J'étais fou de rage. Dépêche-toi ! Il croit que ce n'est qu'une petite couleuvre sortie d'un fossé ? Je pourrais la fendre en deux d'un seul coup d'épée ! Mais c'est un Huashe, une bête féroce, un monstre même mentionné dans le Classique des Montagnes et des Mers.
Je brandis l'ancienne épée de bronze, et au moment où je m'apprêtais à agir, la bête inclina la tête et chargea. Fou de rage, je faillis me cogner la tête contre un mur, mais le jeune maître continuait de hurler derrière moi, comme s'il craignait que le démon serpent ne m'entende pas. Voyant mon hésitation, il saisit, pour une raison inconnue, une arbalète et des flèches de bambou, et la planta dans la tête du démon serpent.
Je ne m'attendais pas à ce que le jeune maître soit si téméraire. Maintenant que je suis à portée du serpent, s'il fait un geste imprudent, le serpent ne pourra pas l'atteindre, mais qu'adviendra-t-il de moi ? Cependant, dès que le jeune maître a fait un mouvement, j'ai vu la flèche de bambou siffler en direction du serpent. Aussitôt, j'ai levé mon épée antique en bronze et j'ai frappé directement la tête du serpent.
Nos ancêtres nous ont appris que pour abattre un homme, il faut d'abord abattre son cheval
; pour capturer un voleur, il faut d'abord capturer son roi. Aussi, si nous voulions terrasser le serpent, il nous fallait naturellement viser son point le plus vital. Mais je ne m'attendais pas à ce que le serpent ne daigne même pas regarder la flèche de bambou que le jeune maître lui avait décochée, préférant foncer droit sur mon épée de bronze comme un fou.
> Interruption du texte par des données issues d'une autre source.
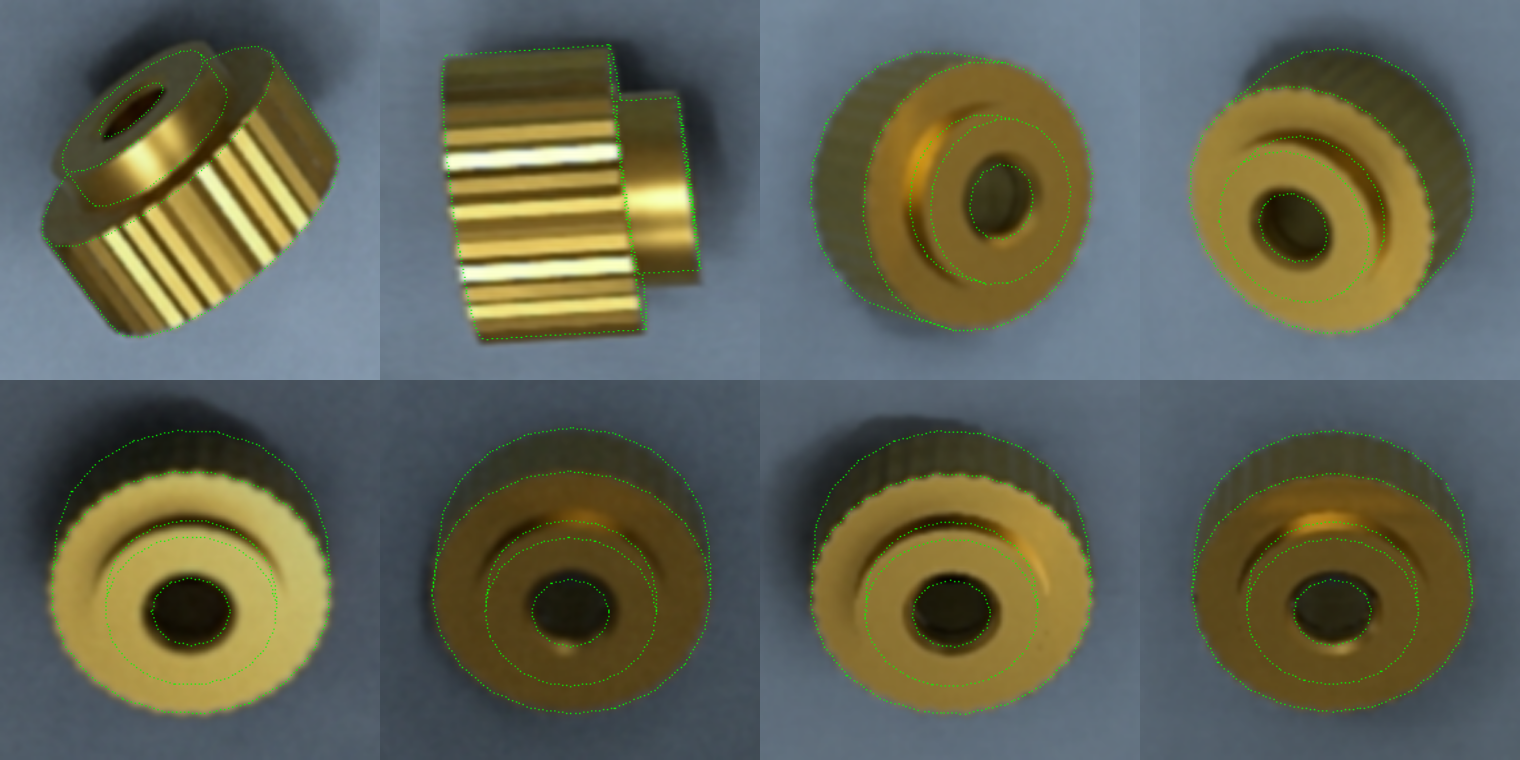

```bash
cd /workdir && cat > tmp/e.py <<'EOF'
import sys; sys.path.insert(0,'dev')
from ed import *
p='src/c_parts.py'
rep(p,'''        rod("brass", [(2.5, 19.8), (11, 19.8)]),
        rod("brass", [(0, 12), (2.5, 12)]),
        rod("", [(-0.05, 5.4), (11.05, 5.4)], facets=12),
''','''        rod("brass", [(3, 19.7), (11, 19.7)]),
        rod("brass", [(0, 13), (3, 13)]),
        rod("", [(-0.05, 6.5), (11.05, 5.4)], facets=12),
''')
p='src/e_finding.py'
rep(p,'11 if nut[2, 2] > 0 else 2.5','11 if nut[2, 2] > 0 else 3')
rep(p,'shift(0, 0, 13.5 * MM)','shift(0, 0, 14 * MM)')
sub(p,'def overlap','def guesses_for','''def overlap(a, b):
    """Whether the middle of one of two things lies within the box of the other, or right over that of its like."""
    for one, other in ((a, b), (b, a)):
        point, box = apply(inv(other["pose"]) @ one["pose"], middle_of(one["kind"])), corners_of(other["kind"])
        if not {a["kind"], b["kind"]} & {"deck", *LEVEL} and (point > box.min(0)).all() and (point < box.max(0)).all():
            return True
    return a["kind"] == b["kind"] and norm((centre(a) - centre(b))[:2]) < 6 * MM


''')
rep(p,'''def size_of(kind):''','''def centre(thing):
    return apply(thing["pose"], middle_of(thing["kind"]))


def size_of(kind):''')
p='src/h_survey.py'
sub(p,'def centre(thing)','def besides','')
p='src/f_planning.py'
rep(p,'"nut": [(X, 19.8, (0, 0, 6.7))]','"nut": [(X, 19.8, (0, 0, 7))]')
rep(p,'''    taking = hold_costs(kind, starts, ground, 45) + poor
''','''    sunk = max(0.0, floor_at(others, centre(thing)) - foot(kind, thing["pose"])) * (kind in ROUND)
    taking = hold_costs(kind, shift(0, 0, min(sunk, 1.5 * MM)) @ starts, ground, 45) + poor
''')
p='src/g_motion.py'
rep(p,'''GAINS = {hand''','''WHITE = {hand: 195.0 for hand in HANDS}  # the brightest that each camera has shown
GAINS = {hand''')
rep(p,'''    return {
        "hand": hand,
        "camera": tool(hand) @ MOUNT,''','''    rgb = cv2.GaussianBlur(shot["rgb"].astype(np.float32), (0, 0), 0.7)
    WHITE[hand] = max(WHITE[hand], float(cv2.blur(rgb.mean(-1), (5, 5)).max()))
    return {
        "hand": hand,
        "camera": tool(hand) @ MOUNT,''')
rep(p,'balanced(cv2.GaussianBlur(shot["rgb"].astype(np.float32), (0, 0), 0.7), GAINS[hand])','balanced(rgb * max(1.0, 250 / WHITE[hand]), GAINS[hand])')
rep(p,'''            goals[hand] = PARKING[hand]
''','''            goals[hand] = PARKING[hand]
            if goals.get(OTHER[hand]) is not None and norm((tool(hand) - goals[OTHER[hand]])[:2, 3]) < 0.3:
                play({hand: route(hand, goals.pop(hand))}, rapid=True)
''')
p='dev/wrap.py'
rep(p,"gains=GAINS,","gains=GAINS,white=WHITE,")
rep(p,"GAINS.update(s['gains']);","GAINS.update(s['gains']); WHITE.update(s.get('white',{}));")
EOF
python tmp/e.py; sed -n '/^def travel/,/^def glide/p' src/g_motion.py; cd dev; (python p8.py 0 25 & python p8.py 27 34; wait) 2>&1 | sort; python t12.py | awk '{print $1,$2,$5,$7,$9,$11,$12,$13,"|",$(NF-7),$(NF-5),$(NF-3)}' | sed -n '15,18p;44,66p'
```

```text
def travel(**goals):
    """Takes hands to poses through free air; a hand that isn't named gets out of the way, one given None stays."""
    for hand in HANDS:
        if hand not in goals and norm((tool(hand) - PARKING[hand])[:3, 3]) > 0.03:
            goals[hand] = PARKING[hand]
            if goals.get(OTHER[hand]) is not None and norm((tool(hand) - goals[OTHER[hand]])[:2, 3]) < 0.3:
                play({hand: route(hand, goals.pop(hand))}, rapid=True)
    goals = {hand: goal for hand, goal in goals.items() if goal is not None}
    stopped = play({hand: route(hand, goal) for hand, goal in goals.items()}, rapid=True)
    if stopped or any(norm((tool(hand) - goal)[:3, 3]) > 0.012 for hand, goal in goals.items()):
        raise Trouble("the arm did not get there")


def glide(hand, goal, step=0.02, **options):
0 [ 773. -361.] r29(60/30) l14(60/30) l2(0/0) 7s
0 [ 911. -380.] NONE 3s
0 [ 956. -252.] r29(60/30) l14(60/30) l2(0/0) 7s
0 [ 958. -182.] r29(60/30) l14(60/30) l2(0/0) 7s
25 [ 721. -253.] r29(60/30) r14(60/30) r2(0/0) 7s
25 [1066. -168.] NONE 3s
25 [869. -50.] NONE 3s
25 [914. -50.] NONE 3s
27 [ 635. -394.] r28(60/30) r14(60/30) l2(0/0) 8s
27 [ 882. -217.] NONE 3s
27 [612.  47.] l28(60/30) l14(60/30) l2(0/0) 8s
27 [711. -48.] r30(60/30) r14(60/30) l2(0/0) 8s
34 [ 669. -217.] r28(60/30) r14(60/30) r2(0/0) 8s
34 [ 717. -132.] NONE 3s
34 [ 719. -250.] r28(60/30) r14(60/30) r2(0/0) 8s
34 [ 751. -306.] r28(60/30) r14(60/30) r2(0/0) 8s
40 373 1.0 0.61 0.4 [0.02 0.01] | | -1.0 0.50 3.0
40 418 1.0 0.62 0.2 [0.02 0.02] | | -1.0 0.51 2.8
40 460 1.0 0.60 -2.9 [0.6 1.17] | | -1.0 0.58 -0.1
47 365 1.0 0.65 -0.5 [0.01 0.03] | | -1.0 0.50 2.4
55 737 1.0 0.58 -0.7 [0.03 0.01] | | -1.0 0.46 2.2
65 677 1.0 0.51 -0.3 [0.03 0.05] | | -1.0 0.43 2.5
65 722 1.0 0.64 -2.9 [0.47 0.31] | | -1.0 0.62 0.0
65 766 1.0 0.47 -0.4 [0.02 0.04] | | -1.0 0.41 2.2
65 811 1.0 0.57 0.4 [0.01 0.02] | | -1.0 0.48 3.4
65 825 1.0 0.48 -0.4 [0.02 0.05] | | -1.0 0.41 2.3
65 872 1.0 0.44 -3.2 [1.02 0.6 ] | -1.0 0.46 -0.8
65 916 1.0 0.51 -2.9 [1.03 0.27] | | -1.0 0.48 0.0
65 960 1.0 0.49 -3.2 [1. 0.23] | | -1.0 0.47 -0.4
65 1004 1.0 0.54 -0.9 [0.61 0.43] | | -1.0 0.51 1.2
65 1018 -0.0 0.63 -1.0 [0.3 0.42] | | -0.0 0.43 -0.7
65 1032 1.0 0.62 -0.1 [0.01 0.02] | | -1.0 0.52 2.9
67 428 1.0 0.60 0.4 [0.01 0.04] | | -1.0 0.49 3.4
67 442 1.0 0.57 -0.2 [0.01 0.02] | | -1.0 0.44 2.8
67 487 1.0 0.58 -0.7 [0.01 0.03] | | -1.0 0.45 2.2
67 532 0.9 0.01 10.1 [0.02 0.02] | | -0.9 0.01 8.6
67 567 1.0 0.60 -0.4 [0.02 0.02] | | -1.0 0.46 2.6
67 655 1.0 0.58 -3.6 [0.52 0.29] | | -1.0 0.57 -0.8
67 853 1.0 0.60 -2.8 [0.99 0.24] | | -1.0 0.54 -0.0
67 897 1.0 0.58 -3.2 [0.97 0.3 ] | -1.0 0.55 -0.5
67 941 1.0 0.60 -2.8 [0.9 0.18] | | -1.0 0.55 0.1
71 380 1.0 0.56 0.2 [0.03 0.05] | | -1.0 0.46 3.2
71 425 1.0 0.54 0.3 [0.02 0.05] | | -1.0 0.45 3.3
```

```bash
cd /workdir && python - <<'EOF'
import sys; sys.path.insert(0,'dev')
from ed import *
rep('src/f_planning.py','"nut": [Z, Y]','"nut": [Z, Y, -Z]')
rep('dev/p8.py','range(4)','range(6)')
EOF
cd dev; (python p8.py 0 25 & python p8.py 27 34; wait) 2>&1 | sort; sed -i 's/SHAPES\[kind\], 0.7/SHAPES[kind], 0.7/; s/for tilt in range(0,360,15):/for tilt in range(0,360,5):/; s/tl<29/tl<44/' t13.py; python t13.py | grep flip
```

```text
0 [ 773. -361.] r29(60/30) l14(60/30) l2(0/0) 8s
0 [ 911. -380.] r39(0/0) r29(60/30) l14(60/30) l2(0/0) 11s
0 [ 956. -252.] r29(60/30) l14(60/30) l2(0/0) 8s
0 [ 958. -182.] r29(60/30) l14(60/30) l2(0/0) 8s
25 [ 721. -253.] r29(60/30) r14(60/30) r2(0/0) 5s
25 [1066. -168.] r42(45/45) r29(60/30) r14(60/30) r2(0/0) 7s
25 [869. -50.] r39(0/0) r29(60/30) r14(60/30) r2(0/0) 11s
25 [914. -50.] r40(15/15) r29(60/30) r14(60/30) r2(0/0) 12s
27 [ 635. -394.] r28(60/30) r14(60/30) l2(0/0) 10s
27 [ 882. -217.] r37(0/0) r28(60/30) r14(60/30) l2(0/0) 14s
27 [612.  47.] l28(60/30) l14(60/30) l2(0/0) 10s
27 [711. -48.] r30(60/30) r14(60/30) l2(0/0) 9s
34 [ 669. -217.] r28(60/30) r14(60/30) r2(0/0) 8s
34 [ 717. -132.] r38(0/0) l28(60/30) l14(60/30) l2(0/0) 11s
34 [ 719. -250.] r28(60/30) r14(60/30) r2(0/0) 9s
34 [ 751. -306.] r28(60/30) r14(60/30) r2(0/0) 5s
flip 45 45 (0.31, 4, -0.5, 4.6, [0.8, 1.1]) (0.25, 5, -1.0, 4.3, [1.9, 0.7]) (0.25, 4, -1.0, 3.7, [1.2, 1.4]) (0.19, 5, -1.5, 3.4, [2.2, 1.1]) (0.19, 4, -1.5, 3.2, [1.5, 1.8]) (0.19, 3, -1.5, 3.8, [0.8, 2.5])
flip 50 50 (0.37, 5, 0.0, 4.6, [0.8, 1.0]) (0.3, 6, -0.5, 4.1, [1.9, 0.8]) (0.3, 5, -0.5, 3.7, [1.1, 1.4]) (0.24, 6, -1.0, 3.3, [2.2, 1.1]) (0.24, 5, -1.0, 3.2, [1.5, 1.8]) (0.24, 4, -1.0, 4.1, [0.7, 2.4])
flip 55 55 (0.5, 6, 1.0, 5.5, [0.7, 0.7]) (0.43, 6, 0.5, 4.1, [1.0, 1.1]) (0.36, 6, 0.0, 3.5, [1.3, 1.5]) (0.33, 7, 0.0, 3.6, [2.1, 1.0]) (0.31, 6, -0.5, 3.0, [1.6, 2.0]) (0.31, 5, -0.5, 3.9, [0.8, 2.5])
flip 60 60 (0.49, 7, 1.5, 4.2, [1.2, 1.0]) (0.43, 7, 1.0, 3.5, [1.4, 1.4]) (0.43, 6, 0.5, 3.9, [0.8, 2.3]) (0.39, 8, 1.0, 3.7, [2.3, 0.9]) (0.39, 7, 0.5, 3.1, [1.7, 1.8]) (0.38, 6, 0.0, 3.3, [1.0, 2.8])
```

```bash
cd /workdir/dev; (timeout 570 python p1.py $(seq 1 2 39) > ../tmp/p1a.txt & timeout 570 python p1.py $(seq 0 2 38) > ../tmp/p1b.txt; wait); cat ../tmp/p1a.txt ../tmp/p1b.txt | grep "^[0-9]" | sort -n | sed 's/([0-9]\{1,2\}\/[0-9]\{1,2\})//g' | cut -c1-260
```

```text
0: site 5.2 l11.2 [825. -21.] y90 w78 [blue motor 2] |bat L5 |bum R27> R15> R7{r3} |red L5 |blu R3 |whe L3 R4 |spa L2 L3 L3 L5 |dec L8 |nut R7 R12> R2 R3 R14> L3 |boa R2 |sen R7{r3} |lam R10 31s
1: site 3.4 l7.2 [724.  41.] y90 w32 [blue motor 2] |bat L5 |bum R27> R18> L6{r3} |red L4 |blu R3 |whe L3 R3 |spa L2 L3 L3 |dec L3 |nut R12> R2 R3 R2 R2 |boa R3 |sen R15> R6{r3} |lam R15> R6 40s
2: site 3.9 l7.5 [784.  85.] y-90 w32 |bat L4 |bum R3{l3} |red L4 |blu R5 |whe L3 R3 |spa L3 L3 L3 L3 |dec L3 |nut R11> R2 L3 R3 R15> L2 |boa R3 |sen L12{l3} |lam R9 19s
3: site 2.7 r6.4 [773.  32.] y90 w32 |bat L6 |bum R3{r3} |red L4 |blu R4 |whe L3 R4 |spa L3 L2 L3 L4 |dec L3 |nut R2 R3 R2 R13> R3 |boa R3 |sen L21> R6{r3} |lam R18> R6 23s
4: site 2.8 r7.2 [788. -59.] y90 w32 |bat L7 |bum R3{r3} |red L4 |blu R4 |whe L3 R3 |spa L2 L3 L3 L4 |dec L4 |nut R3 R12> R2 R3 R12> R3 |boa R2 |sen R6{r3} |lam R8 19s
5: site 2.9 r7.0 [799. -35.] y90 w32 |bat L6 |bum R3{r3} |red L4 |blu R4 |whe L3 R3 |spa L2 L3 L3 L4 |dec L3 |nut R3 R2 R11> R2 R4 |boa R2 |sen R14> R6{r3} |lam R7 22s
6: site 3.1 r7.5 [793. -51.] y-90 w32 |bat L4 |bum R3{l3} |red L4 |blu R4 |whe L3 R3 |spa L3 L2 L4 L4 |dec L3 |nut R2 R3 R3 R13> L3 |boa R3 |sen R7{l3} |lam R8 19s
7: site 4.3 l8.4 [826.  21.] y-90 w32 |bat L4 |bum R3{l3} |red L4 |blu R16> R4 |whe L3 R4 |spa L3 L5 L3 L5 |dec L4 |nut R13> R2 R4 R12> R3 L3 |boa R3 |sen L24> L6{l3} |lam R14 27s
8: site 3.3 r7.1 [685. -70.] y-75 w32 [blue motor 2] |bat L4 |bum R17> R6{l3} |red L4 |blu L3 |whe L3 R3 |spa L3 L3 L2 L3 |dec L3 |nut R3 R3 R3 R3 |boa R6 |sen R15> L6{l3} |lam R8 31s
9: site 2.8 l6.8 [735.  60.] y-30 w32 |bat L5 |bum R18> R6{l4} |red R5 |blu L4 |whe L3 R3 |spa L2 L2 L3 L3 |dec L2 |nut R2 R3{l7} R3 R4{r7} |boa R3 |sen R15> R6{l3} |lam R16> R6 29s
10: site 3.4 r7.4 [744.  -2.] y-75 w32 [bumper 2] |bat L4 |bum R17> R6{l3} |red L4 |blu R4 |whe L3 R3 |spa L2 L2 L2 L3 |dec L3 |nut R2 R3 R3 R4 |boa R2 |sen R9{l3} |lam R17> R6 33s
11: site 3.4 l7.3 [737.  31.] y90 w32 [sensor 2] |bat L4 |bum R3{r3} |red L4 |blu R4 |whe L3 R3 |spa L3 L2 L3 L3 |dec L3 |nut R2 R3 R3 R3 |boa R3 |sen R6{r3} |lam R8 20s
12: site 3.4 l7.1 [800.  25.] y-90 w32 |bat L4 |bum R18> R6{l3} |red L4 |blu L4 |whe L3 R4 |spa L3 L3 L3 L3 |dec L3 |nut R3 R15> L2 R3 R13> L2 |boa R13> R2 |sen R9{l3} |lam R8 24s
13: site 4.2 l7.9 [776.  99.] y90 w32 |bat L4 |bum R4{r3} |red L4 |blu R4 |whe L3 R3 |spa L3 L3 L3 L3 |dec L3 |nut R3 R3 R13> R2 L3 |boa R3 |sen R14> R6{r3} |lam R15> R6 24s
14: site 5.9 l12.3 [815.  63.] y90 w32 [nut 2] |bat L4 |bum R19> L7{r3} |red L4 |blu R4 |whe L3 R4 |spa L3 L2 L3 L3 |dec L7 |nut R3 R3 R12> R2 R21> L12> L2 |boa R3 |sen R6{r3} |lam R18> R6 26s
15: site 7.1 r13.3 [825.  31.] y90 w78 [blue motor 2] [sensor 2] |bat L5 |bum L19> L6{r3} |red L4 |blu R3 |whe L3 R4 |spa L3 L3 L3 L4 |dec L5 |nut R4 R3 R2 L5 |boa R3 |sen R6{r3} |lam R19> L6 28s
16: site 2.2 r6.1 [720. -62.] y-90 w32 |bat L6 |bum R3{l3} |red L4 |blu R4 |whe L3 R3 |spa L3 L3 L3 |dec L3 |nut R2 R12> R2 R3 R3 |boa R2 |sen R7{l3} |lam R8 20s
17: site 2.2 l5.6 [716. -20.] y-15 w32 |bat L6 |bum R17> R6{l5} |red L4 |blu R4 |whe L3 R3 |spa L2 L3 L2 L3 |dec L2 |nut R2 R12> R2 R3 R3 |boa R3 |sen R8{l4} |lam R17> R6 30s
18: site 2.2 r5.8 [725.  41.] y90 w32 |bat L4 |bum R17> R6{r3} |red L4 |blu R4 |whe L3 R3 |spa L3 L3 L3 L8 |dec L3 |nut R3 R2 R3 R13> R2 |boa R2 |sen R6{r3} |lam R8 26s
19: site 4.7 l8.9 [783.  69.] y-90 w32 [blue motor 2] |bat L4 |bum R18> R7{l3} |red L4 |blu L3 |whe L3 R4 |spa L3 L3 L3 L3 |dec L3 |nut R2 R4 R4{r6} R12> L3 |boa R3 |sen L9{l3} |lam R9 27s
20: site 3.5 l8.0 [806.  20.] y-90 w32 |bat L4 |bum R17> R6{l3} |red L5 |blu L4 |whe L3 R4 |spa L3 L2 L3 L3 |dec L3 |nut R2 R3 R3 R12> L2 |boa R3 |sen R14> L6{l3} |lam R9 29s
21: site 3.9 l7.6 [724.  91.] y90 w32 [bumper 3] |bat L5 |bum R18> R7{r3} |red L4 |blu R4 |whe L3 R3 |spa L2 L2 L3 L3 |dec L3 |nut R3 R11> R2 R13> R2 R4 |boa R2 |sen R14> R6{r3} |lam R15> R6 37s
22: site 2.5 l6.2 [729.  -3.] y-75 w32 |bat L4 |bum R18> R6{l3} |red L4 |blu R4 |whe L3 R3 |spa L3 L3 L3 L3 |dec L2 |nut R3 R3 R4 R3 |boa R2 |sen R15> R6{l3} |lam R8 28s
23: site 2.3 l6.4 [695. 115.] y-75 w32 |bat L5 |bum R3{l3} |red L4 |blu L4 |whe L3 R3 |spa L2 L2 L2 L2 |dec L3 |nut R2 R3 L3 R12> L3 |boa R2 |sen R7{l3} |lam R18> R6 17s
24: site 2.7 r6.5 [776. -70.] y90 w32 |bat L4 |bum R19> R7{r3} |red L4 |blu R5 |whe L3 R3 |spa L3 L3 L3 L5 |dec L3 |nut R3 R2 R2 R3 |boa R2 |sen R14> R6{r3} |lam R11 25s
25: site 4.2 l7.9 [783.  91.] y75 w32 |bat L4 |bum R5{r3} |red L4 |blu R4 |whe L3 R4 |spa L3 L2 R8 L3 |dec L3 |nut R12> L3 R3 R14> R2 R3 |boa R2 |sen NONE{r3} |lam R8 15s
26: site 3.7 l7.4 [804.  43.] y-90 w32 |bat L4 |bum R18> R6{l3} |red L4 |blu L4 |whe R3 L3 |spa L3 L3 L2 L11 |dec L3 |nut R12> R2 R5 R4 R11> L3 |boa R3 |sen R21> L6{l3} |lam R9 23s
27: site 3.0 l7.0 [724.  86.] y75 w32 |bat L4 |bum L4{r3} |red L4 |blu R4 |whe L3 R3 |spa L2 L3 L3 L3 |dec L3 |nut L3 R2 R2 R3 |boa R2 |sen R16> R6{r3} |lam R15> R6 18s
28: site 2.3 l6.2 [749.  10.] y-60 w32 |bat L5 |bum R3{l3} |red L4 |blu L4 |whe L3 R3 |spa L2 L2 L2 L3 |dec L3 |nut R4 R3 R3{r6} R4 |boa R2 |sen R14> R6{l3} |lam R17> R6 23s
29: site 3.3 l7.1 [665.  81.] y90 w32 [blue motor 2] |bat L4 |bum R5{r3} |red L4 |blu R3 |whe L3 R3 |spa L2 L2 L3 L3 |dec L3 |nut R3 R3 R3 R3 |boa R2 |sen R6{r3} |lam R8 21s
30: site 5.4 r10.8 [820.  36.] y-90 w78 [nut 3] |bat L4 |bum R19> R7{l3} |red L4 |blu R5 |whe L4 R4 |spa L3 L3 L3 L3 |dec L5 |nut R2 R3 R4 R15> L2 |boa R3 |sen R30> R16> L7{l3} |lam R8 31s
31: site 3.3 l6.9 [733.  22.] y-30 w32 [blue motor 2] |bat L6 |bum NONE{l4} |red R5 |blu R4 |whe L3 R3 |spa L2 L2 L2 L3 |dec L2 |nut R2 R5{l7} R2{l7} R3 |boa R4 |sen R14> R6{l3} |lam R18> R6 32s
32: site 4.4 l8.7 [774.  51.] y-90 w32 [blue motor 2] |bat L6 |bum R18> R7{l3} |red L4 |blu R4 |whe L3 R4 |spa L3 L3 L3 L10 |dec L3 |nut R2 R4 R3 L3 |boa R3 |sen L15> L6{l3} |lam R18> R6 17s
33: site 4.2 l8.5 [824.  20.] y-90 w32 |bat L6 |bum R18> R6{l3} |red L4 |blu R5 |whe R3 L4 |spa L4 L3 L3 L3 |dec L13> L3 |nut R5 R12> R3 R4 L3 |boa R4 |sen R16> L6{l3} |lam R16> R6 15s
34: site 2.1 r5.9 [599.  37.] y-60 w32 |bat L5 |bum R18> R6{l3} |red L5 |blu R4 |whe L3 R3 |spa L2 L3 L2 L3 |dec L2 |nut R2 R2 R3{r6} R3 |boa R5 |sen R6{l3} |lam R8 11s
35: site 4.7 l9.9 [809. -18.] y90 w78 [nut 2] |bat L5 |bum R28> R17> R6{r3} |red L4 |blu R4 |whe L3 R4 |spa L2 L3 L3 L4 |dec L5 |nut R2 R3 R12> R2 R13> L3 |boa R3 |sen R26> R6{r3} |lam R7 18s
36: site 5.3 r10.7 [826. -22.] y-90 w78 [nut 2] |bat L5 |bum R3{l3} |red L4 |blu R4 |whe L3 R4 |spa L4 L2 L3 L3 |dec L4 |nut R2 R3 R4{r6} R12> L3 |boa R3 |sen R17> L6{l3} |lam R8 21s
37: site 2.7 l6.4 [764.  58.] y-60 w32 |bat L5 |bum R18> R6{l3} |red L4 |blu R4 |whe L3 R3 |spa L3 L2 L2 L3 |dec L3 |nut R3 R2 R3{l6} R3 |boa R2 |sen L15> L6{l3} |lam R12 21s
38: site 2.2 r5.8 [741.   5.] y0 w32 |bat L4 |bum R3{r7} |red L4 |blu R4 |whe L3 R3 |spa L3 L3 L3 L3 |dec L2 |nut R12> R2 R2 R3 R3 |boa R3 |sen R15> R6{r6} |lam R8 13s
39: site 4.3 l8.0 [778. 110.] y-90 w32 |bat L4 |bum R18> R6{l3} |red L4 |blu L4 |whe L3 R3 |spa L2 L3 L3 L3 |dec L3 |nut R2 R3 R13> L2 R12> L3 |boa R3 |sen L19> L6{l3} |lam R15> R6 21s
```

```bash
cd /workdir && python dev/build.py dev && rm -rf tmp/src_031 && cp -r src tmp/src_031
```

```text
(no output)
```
J'ai été surpris, mais j'ai vite repris mes esprits. Mon épée de bronze antique est une arme divine venue de l'Antiquité
; qui a peur de qui
? Sans hésiter, je l'ai affrontée de front.
Avec un grand fracas, mon épée s'abattit sur le sol comme sur du métal, projetant des étincelles. Pire encore, je me tenais sur des rochers inégaux, et la force de l'impact du serpent faillit me faire perdre l'équilibre et tomber. Malgré tout, je réussis à me rattraper en un éclair.
À ma grande surprise, le serpent ne profita pas de l'occasion pour lancer une attaque sournoise ; il se contenta de me fixer froidement de ses yeux étranges.
Après avoir retrouvé mon équilibre, j'eus enfin l'occasion d'observer le serpent. Ce que je vis me stupéfia une fois de plus. L'ancienne épée de bronze que je tenais pouvait aisément trancher des chaînes de fer, et pourtant, lors de notre combat rapproché, je n'étais pas parvenu à égratigner le serpent le moins du monde. Cette créature était d'une résistance incroyable. Pas étonnant qu'elle ait complètement ignoré les flèches de bambou du jeune maître.